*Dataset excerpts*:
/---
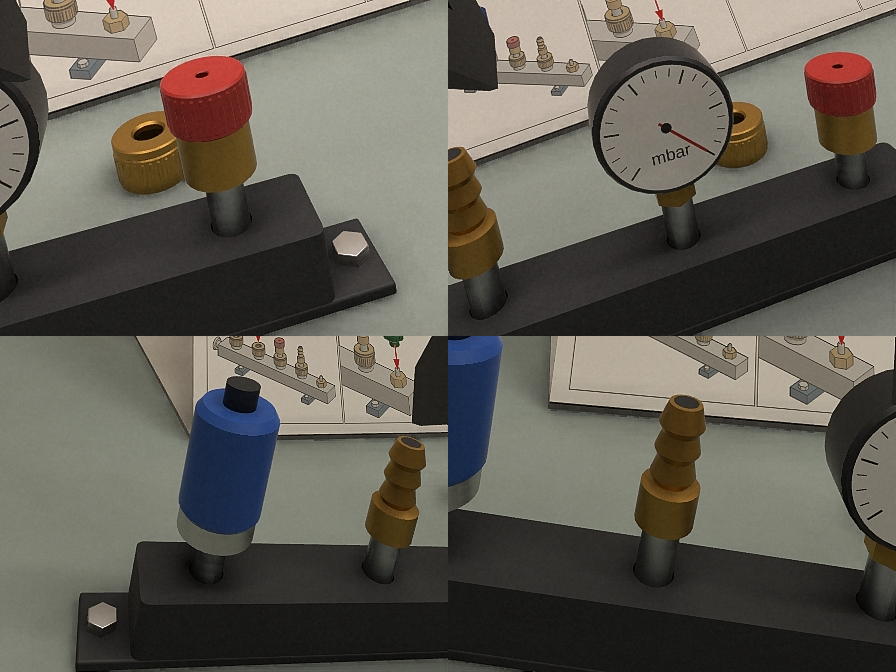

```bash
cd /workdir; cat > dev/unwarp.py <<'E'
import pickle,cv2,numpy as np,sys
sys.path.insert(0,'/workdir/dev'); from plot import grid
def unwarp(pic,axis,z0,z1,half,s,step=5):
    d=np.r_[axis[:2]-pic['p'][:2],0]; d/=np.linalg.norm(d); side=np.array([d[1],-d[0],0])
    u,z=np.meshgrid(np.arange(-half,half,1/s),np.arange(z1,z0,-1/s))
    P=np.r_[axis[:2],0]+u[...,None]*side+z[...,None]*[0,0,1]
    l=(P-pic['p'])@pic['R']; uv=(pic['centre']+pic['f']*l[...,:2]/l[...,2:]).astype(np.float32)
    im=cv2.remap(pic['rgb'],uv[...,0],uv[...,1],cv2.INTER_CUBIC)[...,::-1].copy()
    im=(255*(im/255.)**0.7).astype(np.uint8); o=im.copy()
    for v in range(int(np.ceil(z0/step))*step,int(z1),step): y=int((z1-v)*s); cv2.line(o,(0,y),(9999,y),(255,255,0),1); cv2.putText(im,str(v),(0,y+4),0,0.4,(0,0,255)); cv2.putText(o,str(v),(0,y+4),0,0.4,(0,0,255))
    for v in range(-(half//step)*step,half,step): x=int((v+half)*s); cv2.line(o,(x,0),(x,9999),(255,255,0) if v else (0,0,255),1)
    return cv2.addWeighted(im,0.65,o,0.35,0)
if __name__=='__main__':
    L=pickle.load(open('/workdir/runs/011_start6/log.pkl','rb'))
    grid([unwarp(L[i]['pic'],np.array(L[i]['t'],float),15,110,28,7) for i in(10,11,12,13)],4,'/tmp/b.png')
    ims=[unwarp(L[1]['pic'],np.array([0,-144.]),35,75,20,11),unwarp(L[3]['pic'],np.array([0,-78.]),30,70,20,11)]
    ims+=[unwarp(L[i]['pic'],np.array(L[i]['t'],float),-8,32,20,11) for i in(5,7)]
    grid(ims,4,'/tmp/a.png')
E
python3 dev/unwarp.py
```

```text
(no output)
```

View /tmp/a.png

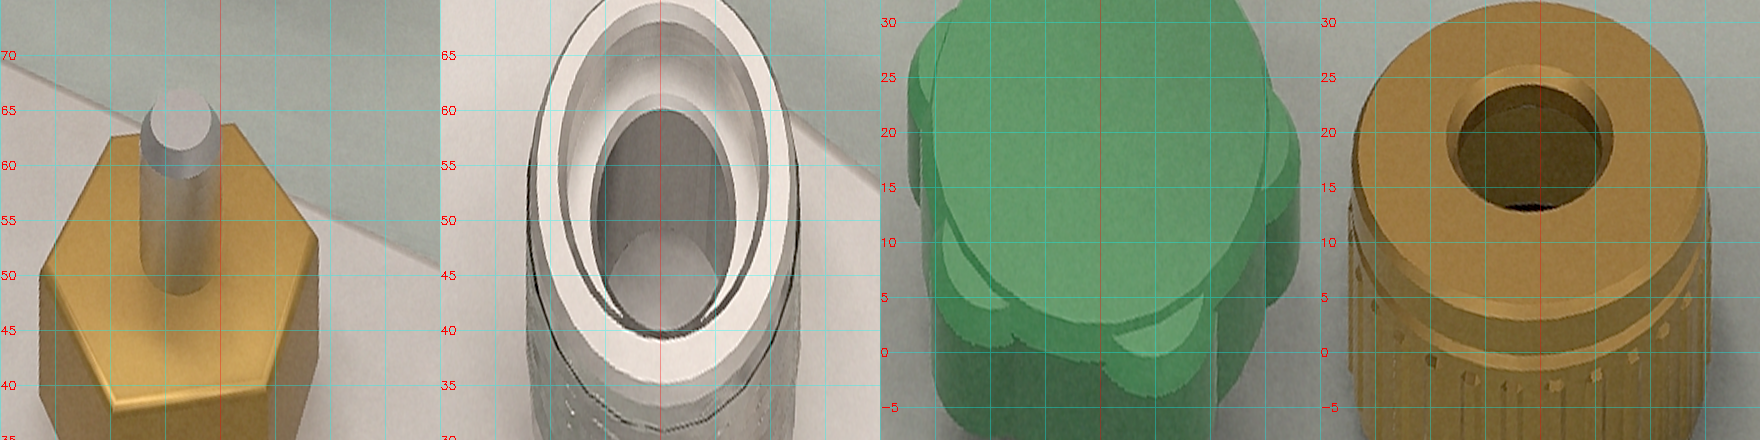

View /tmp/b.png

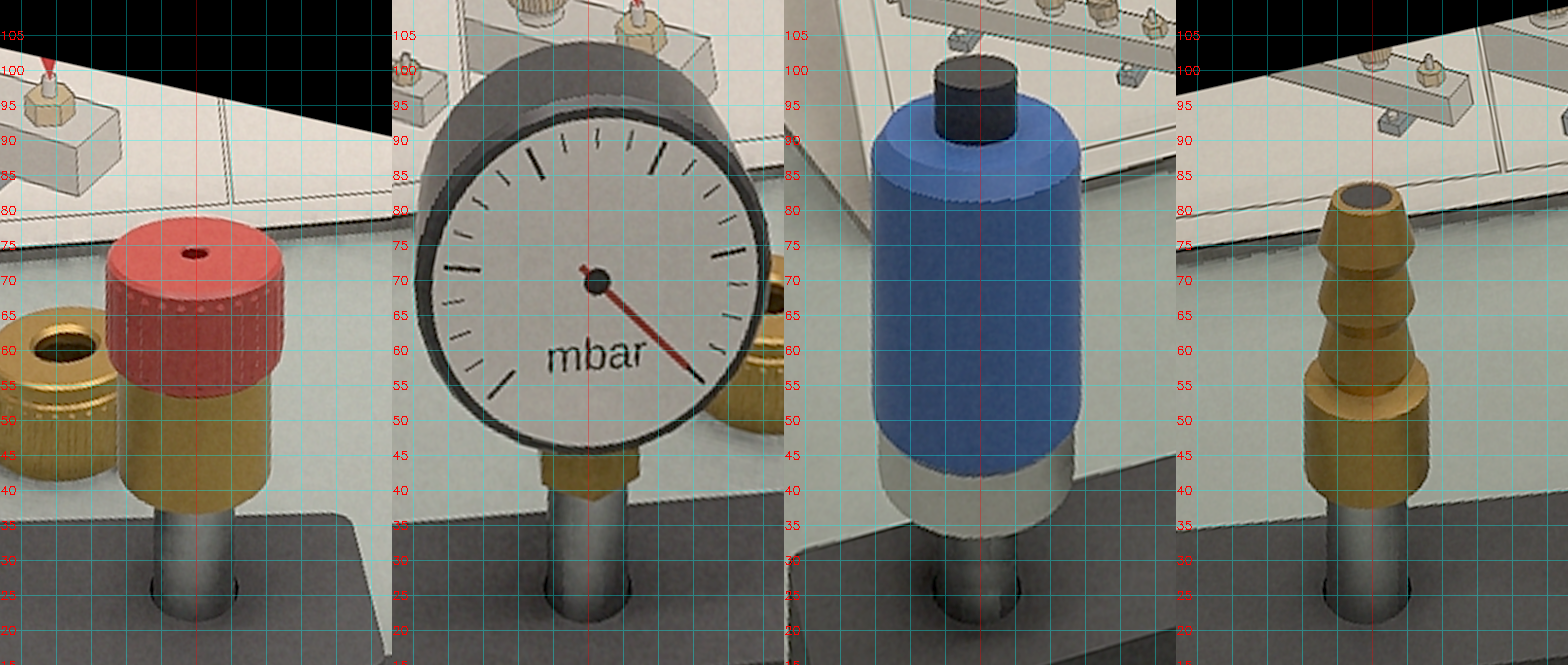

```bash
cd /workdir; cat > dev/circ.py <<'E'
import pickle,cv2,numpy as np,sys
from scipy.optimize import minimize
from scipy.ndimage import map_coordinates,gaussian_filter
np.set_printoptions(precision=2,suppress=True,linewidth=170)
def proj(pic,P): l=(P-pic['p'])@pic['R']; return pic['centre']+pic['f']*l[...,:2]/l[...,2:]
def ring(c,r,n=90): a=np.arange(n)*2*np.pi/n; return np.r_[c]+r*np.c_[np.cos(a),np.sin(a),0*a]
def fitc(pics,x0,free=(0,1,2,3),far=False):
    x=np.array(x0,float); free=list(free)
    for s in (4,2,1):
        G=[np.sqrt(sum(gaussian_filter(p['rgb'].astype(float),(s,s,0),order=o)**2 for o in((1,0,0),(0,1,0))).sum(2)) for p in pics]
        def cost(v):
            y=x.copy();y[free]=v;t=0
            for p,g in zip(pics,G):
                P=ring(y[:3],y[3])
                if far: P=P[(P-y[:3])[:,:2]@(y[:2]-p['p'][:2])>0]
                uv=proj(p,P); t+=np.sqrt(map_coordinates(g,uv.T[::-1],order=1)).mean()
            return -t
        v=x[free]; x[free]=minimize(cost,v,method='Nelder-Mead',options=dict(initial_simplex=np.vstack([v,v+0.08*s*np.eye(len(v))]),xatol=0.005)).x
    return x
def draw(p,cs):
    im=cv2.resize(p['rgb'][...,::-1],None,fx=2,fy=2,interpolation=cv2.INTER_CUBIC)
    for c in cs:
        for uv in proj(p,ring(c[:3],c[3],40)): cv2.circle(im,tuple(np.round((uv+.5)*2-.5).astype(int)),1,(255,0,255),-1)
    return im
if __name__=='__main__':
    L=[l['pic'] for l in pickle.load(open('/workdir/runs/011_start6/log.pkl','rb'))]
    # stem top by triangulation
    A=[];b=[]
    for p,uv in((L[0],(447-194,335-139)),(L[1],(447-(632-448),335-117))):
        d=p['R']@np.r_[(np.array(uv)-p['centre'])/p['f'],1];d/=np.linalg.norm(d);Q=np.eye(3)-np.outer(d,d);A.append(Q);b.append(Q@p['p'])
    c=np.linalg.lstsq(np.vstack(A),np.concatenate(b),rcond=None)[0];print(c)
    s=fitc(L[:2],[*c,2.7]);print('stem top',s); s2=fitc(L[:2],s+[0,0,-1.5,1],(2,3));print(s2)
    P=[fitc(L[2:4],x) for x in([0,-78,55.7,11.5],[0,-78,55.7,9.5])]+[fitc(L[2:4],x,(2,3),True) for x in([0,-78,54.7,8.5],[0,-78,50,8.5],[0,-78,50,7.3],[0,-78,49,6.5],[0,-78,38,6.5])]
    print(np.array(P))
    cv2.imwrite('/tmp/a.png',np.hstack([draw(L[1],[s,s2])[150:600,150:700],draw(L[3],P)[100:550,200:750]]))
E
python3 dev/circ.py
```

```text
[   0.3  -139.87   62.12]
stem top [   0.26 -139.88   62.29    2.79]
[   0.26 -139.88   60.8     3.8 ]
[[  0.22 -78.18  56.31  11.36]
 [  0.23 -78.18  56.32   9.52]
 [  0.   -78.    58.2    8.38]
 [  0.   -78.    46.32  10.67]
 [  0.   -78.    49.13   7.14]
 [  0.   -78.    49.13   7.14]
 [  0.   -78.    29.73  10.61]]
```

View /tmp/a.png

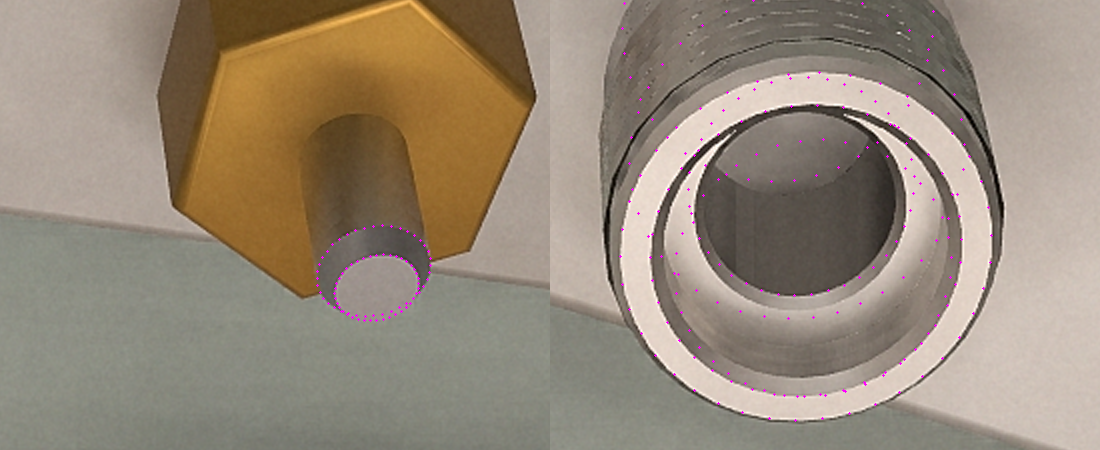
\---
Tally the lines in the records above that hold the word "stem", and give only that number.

3